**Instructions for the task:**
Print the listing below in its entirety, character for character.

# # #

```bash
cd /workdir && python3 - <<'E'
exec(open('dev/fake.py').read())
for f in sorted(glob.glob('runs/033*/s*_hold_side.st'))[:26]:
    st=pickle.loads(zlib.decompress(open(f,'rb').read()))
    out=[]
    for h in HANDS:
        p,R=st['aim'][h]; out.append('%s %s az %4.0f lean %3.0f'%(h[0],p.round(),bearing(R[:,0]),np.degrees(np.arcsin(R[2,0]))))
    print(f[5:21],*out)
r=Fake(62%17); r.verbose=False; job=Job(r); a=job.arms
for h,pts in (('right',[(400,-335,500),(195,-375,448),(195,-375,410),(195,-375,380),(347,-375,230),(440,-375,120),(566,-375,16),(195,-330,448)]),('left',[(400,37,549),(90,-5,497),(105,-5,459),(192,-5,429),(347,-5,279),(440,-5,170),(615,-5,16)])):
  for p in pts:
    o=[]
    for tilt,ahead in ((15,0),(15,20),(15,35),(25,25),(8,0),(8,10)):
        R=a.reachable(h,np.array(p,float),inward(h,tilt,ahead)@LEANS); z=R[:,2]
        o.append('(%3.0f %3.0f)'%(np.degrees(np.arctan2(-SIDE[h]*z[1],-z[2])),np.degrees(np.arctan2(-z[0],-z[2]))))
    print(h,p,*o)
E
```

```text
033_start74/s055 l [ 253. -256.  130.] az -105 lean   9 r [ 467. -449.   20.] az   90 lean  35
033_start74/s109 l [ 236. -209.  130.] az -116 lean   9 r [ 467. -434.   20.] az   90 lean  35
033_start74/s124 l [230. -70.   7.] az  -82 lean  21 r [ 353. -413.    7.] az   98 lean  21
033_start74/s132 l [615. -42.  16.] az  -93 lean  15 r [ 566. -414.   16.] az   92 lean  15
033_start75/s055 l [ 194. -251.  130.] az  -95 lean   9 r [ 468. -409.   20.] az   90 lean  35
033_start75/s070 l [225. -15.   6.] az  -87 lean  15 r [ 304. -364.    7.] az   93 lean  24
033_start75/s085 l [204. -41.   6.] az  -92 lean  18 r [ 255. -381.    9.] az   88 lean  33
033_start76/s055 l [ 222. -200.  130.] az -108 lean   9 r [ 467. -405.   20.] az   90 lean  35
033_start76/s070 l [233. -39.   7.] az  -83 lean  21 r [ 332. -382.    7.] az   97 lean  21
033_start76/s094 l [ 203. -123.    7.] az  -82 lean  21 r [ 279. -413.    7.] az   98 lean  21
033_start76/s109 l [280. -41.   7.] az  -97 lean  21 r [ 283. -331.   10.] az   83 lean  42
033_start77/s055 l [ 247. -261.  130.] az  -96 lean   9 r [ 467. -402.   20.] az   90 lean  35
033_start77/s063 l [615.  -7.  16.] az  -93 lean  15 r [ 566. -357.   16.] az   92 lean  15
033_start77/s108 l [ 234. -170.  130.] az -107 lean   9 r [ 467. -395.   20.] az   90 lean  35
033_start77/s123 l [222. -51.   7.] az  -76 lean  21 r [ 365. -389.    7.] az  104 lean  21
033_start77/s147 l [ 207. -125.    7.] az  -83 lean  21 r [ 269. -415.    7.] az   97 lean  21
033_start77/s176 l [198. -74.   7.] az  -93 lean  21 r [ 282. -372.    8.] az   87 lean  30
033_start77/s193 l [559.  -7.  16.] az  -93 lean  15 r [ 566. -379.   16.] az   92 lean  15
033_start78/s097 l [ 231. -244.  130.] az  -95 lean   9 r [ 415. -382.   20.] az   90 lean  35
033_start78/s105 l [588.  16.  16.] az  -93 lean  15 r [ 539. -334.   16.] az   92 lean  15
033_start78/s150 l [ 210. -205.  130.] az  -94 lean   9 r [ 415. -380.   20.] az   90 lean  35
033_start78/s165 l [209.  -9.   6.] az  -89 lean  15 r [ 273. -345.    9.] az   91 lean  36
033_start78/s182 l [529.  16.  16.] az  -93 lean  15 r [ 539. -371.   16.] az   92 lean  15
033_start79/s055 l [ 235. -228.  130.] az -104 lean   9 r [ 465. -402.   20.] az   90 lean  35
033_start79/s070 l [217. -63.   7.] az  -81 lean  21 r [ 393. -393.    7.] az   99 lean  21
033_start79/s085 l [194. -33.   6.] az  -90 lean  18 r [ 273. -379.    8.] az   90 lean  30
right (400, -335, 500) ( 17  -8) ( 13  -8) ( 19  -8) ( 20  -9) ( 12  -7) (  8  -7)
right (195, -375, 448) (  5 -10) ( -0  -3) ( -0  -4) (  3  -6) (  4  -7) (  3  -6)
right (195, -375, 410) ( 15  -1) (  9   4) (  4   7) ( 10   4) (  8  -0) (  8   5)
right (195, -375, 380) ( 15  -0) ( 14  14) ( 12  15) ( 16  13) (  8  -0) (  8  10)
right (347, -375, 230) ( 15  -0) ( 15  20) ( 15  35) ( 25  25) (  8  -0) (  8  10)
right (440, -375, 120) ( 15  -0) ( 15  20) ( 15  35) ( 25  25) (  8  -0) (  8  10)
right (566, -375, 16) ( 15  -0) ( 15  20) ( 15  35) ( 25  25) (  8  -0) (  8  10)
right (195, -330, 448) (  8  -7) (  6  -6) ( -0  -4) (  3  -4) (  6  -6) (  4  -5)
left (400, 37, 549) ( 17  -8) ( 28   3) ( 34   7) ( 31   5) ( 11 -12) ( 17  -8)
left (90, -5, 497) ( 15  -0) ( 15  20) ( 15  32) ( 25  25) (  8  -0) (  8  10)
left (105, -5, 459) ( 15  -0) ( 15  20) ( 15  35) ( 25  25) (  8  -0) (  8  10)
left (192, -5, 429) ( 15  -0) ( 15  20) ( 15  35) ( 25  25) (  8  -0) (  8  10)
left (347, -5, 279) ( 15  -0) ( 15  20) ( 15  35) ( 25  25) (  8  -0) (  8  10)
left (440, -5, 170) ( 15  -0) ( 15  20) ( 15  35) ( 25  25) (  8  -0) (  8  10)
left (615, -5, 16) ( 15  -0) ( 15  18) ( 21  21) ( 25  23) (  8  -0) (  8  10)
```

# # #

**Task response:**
```bash
cd /workdir && python3 - <<'E'
exec(open('dev/fake.py').read())
for f in sorted(glob.glob('runs/033*/s*_hold_side.st'))[:26]:
    st=pickle.loads(zlib.decompress(open(f,'rb').read()))
    out=[]
    for h in HANDS:
        p,R=st['aim'][h]; out.append('%s %s az %4.0f lean %3.0f'%(h[0],p.round(),bearing(R[:,0]),np.degrees(np.arcsin(R[2,0]))))
    print(f[5:21],*out)
r=Fake(62%17); r.verbose=False; job=Job(r); a=job.arms
for h,pts in (('right',[(400,-335,500),(195,-375,448),(195,-375,410),(195,-375,380),(347,-375,230),(440,-375,120),(566,-375,16),(195,-330,448)]),('left',[(400,37,549),(90,-5,497),(105,-5,459),(192,-5,429),(347,-5,279),(440,-5,170),(615,-5,16)])):
  for p in pts:
    o=[]
    for tilt,ahead in ((15,0),(15,20),(15,35),(25,25),(8,0),(8,10)):
        R=a.reachable(h,np.array(p,float),inward(h,tilt,ahead)@LEANS); z=R[:,2]
        o.append('(%3.0f %3.0f)'%(np.degrees(np.arctan2(-SIDE[h]*z[1],-z[2])),np.degrees(np.arctan2(-z[0],-z[2]))))
    print(h,p,*o)
E
```

```text
033_start74/s055 l [ 253. -256.  130.] az -105 lean   9 r [ 467. -449.   20.] az   90 lean  35
033_start74/s109 l [ 236. -209.  130.] az -116 lean   9 r [ 467. -434.   20.] az   90 lean  35
033_start74/s124 l [230. -70.   7.] az  -82 lean  21 r [ 353. -413.    7.] az   98 lean  21
033_start74/s132 l [615. -42.  16.] az  -93 lean  15 r [ 566. -414.   16.] az   92 lean  15
033_start75/s055 l [ 194. -251.  130.] az  -95 lean   9 r [ 468. -409.   20.] az   90 lean  35
033_start75/s070 l [225. -15.   6.] az  -87 lean  15 r [ 304. -364.    7.] az   93 lean  24
033_start75/s085 l [204. -41.   6.] az  -92 lean  18 r [ 255. -381.    9.] az   88 lean  33
033_start76/s055 l [ 222. -200.  130.] az -108 lean   9 r [ 467. -405.   20.] az   90 lean  35
033_start76/s070 l [233. -39.   7.] az  -83 lean  21 r [ 332. -382.    7.] az   97 lean  21
033_start76/s094 l [ 203. -123.    7.] az  -82 lean  21 r [ 279. -413.    7.] az   98 lean  21
033_start76/s109 l [280. -41.   7.] az  -97 lean  21 r [ 283. -331.   10.] az   83 lean  42
033_start77/s055 l [ 247. -261.  130.] az  -96 lean   9 r [ 467. -402.   20.] az   90 lean  35
033_start77/s063 l [615.  -7.  16.] az  -93 lean  15 r [ 566. -357.   16.] az   92 lean  15
033_start77/s108 l [ 234. -170.  130.] az -107 lean   9 r [ 467. -395.   20.] az   90 lean  35
033_start77/s123 l [222. -51.   7.] az  -76 lean  21 r [ 365. -389.    7.] az  104 lean  21
033_start77/s147 l [ 207. -125.    7.] az  -83 lean  21 r [ 269. -415.    7.] az   97 lean  21
033_start77/s176 l [198. -74.   7.] az  -93 lean  21 r [ 282. -372.    8.] az   87 lean  30
033_start77/s193 l [559.  -7.  16.] az  -93 lean  15 r [ 566. -379.   16.] az   92 lean  15
033_start78/s097 l [ 231. -244.  130.] az  -95 lean   9 r [ 415. -382.   20.] az   90 lean  35
033_start78/s105 l [588.  16.  16.] az  -93 lean  15 r [ 539. -334.   16.] az   92 lean  15
033_start78/s150 l [ 210. -205.  130.] az  -94 lean   9 r [ 415. -380.   20.] az   90 lean  35
033_start78/s165 l [209.  -9.   6.] az  -89 lean  15 r [ 273. -345.    9.] az   91 lean  36
033_start78/s182 l [529.  16.  16.] az  -93 lean  15 r [ 539. -371.   16.] az   92 lean  15
033_start79/s055 l [ 235. -228.  130.] az -104 lean   9 r [ 465. -402.   20.] az   90 lean  35
033_start79/s070 l [217. -63.   7.] az  -81 lean  21 r [ 393. -393.    7.] az   99 lean  21
033_start79/s085 l [194. -33.   6.] az  -90 lean  18 r [ 273. -379.    8.] az   90 lean  30
right (400, -335, 500) ( 17  -8) ( 13  -8) ( 19  -8) ( 20  -9) ( 12  -7) (  8  -7)
right (195, -375, 448) (  5 -10) ( -0  -3) ( -0  -4) (  3  -6) (  4  -7) (  3  -6)
right (195, -375, 410) ( 15  -1) (  9   4) (  4   7) ( 10   4) (  8  -0) (  8   5)
right (195, -375, 380) ( 15  -0) ( 14  14) ( 12  15) ( 16  13) (  8  -0) (  8  10)
right (347, -375, 230) ( 15  -0) ( 15  20) ( 15  35) ( 25  25) (  8  -0) (  8  10)
right (440, -375, 120) ( 15  -0) ( 15  20) ( 15  35) ( 25  25) (  8  -0) (  8  10)
right (566, -375, 16) ( 15  -0) ( 15  20) ( 15  35) ( 25  25) (  8  -0) (  8  10)
right (195, -330, 448) (  8  -7) (  6  -6) ( -0  -4) (  3  -4) (  6  -6) (  4  -5)
left (400, 37, 549) ( 17  -8) ( 28   3) ( 34   7) ( 31   5) ( 11 -12) ( 17  -8)
left (90, -5, 497) ( 15  -0) ( 15  20) ( 15  32) ( 25  25) (  8  -0) (  8  10)
left (105, -5, 459) ( 15  -0) ( 15  20) ( 15  35) ( 25  25) (  8  -0) (  8  10)
left (192, -5, 429) ( 15  -0) ( 15  20) ( 15  35) ( 25  25) (  8  -0) (  8  10)
left (347, -5, 279) ( 15  -0) ( 15  20) ( 15  35) ( 25  25) (  8  -0) (  8  10)
left (440, -5, 170) ( 15  -0) ( 15  20) ( 15  35) ( 25  25) (  8  -0) (  8  10)
left (615, -5, 16) ( 15  -0) ( 15  18) ( 21  21) ( 25  23) (  8  -0) (  8  10)
```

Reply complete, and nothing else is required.